VISION
In recent years, the concept of “vision” has come to be seen as the magic elixir for leaders and organizations, the holy grail for leadership and organizational renewal.
Well, that may be a bit strong, but there are countless articles and books about the importance of vision for leaders and for organizations – and make no mistake about it, vision is vitally important. The words of the writer of Proverbs ring with truth – where there is no vision, the people perish (29:18, KJV). But what is vision all about as related to organizations and leadership? I have not always found discussions of vision and leadership fully adequate. As I have read and pondered, I have pulled together some thoughts to come up with what I consider a more adequate sense of the meaning of “vision.” You may not find this one fully adequate, either, but I find it helpful.
One of the most helpful pieces I have read on vision, leadership and organizations was written by Jim Collins and Jerry Porras and included in the paperback edition of their book Built to Last. Collins and Porras argue that vision for an organization or group consists of two major components: core ideology and an envision future. The core ideology of an organization is comprised of its core purpose, some might call this the mission statement, and core values. An envisioned future is just what it says it is, a vision of where you want to be down the road. It is often this envisioned future that people talk about when they speak about “vision,” but I think Collins and Porras are more helpful to include the core purpose and core values in an understanding of vision. For Collins and Porras, an envision future should be comprised of goals – big, hairy, audacious goals vividly described.
What I find lacking in this extremely helpful understanding of the concept of vision is a sense that a certain part of a vision should be beyond reach. Goals are target to aim for and hopefully accomplish. Disappointment is the typical response when one fails to accomplish one’s goals, even big, hairy, audacious goals. Is there room in the concept of vision for the even larger horizon, the hoped for future that may be beyond long-range goals? To my mind the concept of vision should include that slightly ethereal “out there” that calls us into the future.
Not long ago, I came across someone who agrees with me on this. Max DePree, in his book Leading Without Power writes: Part of an organization’s vision can be an ideal toward which we always strive without ever reaching it. Part of a vision must be attainable, lest the group lose hope. A good idea does not a vision make. Without some risk, with some promise of change, with a touch of the unattainable, a good idea may just become the vision for a group. Visions are liable to fail. A vision can never be guaranteed, no matter what the price or source. (117) DePree argues that even though visions can fail, they are critical. Organizations without a view of reality may stumble along for a while but will never succeed. Organizations with vision remain mere organizations, surviving but not living, hitting temporary targets but not moving toward potential…. We can teach ourselves to see things the way they are. Only with vision can we begin to see things the way they can be. (116-117)

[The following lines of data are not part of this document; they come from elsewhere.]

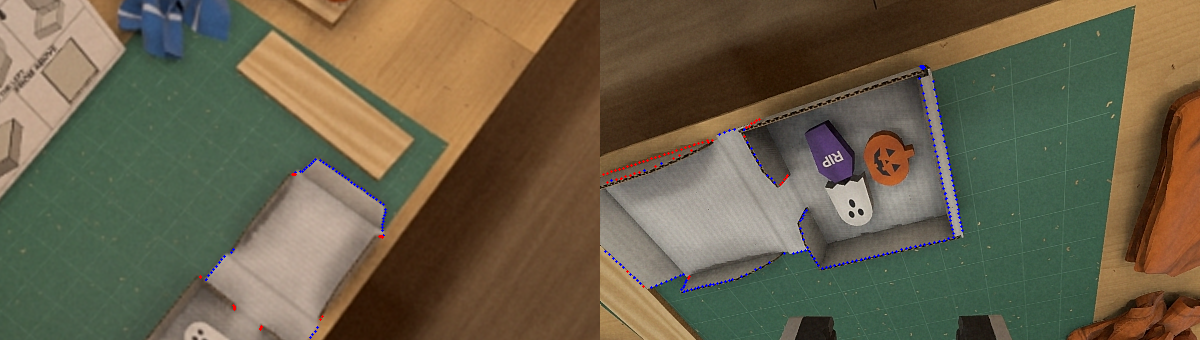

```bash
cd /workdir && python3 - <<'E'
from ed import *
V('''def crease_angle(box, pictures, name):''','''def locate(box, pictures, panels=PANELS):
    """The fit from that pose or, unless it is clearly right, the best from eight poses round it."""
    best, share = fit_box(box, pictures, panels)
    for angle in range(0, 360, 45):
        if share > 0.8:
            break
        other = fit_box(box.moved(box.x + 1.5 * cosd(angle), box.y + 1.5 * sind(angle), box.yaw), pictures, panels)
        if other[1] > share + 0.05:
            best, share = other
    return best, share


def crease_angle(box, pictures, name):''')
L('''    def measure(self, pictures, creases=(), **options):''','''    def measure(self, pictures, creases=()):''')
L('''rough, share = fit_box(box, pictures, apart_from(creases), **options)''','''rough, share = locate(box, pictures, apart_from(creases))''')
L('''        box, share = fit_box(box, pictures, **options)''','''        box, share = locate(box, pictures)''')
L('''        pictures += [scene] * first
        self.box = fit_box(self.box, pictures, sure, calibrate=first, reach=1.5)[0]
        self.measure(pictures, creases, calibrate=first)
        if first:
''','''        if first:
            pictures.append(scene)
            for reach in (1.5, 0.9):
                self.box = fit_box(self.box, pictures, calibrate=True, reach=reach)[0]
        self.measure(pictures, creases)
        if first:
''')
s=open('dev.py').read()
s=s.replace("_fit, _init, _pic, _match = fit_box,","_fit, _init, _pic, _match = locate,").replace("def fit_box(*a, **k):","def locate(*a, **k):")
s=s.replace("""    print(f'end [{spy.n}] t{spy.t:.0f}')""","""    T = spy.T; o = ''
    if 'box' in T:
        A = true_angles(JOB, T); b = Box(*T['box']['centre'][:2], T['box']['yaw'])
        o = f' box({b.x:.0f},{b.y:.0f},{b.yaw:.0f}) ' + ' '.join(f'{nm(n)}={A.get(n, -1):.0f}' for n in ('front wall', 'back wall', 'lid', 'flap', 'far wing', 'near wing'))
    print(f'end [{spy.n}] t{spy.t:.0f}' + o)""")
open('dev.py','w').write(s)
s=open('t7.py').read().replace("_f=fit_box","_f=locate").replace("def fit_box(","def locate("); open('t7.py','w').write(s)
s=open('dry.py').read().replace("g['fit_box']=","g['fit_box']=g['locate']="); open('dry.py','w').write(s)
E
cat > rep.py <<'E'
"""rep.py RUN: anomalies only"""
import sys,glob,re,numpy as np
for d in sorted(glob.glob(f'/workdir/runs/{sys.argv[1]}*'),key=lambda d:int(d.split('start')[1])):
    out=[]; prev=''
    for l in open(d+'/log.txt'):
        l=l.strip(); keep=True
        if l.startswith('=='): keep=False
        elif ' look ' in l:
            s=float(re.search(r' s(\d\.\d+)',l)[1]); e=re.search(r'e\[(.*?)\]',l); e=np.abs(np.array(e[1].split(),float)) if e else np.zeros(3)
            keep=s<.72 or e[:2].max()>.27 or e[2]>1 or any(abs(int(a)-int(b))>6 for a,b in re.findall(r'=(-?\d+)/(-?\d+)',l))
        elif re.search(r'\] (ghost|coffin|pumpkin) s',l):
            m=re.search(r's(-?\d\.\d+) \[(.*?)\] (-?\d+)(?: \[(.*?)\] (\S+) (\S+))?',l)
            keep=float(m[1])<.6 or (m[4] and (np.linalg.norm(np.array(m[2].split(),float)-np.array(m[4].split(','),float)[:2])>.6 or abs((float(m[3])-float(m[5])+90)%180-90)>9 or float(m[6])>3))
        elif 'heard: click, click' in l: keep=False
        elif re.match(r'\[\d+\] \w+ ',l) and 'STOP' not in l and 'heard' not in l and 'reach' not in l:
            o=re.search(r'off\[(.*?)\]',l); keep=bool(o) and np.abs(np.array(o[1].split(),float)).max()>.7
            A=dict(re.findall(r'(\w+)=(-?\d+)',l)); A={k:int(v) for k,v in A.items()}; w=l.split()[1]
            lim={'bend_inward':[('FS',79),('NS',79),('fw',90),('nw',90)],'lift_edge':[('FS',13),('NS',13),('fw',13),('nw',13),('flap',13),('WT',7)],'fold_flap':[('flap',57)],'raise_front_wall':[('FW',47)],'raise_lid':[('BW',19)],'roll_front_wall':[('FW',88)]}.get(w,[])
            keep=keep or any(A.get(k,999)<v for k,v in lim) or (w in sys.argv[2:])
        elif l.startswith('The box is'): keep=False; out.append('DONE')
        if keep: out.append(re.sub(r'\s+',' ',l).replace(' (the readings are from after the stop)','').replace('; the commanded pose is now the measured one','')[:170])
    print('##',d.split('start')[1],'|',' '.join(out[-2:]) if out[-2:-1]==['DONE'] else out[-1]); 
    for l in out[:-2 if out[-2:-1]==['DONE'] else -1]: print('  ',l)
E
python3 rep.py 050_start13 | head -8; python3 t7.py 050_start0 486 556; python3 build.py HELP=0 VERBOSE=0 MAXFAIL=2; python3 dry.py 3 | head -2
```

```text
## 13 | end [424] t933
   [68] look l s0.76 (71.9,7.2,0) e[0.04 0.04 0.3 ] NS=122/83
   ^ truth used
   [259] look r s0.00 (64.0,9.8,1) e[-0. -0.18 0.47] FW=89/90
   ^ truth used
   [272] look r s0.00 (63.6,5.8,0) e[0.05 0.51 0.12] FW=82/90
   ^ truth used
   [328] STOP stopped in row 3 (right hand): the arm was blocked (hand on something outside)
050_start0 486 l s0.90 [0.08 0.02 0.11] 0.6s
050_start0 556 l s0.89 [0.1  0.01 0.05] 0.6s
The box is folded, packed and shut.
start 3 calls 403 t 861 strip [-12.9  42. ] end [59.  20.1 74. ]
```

So maybe vision needs to include what theologians might call “an eschatological dimension,” that larger horizon which informs our core values, core purpose, and our envisioned future, but which remains a long-term yearning of the soul for a better world.
Such talk risks cutting vision loose from a mooring in reality, and that makes me think that we need one further dimension of vision, sight. DePree contrasts “sight” and “vision,” but he is also the person who wrote in an earlier book, the first responsibility of a leader is to define reality (Leadership is an Art, 11). A comprehensive vision for an organization needs to include some sense of the world in which it functions – how its core purpose matters, how its core values add something to the culture, even as they provide a critique of some part of the surrounding culture, how its goals would change the current state of the world. If we want to get from here to there, we need to have both a sense of here and of there – and I think both can be included in a vision.
To my mind, then, vision for an organization includes: (1) core purpose/mission and core values; (2) an envisioned future; (3) a larger horizon which calls the group forward even beyond its goals; and (4) a sense of the context in which the organization strives to live out its purpose, values and goals, a sense of the way the world is and of what will be needed to get from the present to the envisioned future.
Visionary leadership has primary responsibility for articulating vision, and especially for painting the picture of the envisioned future which is consistent with the core purpose and values, with the larger horizon, and which is sufficiently grounded in a sense of the present reality so as not to appear “impossible.” Depending on where an organization is in its life, visionary leaders may have different foci – sometimes they need to work to articulate core purpose and values, and sometimes they need to paint the vivid picture of the envisioned future (I am convinced that leaders can’t take people places they don’t want to go, but they can help people imagine a place they had never dreamed about going and help them get there). Sometimes visionary leaders need to remind people of the “way the world is” and sometime they need to remind them of the larger horizon which calls us into the future. Visionary leaders paint pictures and work with others to build the road that gets a group from here to there. Visionary leaders need to be able to lay some bricks for the road as well. Visionary leaders work cooperatively with others in all their endeavors.